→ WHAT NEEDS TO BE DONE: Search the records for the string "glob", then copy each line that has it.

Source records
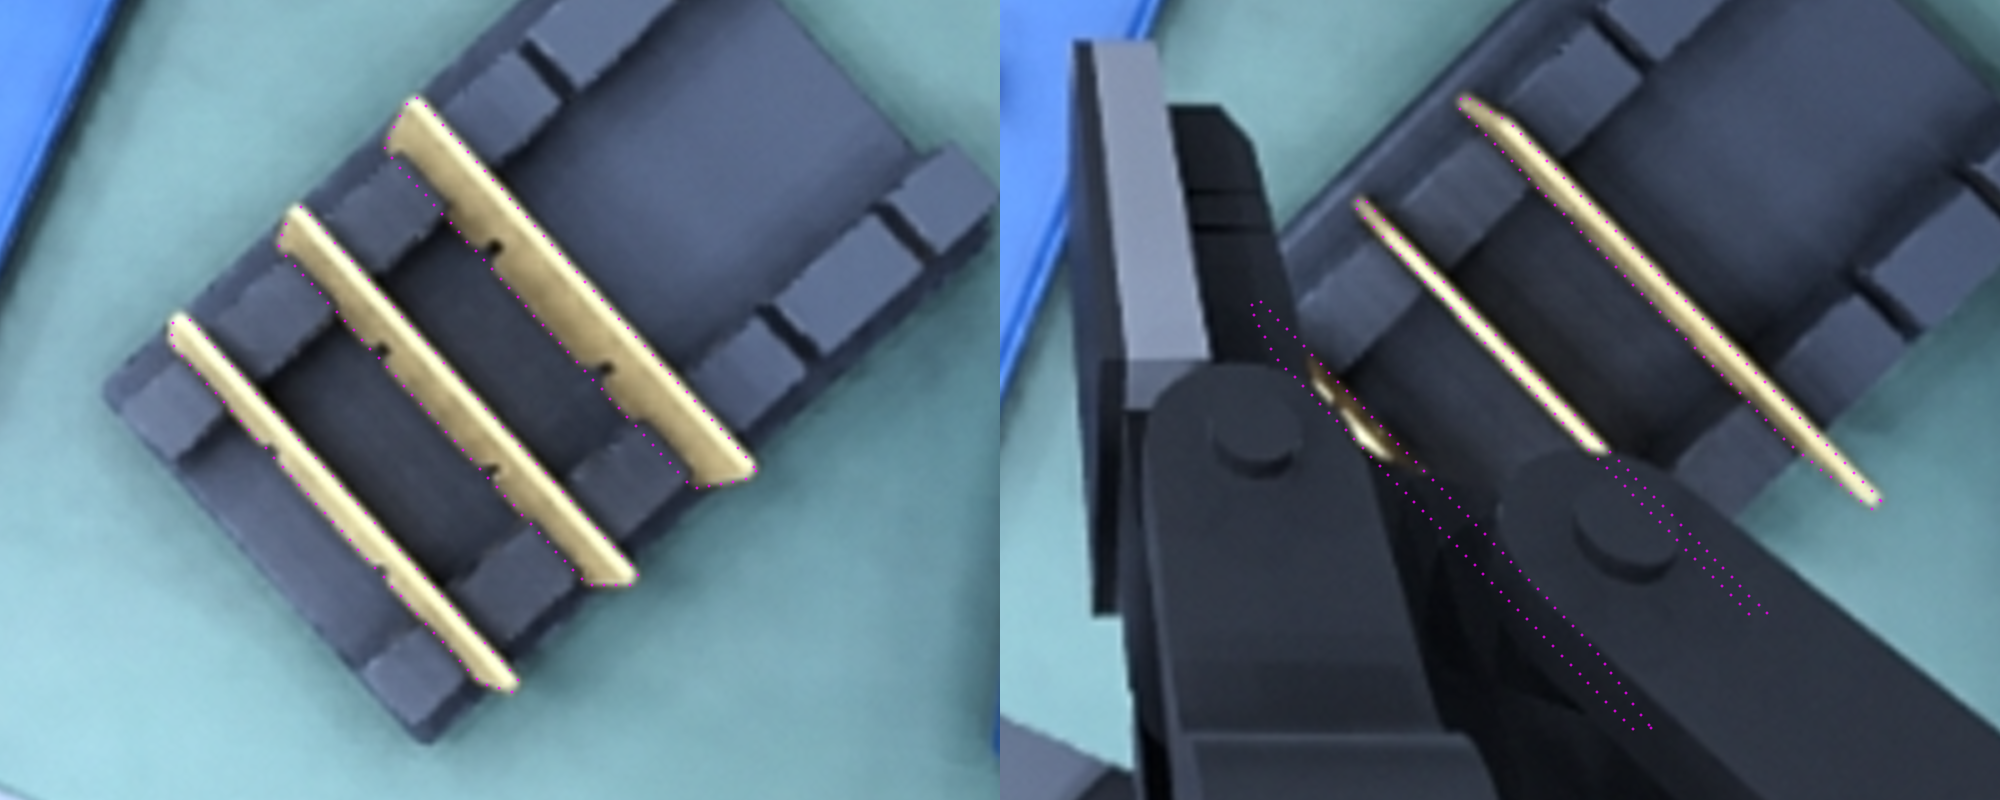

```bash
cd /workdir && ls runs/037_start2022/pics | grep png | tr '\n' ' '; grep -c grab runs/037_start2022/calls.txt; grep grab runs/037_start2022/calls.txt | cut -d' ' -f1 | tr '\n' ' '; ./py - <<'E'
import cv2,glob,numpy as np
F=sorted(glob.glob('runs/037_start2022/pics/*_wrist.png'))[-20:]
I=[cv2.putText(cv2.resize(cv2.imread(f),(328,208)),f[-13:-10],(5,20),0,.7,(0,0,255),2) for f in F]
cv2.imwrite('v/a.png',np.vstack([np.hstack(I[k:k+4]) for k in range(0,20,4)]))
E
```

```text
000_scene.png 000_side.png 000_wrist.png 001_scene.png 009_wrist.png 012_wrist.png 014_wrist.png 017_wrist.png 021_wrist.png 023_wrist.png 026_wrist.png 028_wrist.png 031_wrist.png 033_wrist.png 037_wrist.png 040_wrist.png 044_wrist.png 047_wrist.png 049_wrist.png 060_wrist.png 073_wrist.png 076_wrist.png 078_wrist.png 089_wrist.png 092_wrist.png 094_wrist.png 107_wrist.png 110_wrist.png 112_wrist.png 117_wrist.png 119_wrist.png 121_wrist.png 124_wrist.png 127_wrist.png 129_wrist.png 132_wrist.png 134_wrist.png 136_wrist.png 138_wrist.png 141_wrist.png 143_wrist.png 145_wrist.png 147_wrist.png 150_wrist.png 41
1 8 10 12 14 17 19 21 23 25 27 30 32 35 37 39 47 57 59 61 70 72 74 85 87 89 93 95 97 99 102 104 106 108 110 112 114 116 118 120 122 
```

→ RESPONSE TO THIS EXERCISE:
import cv2,glob,numpy as np
F=sorted(glob.glob('runs/037_start2022/pics/*_wrist.png'))[-20:]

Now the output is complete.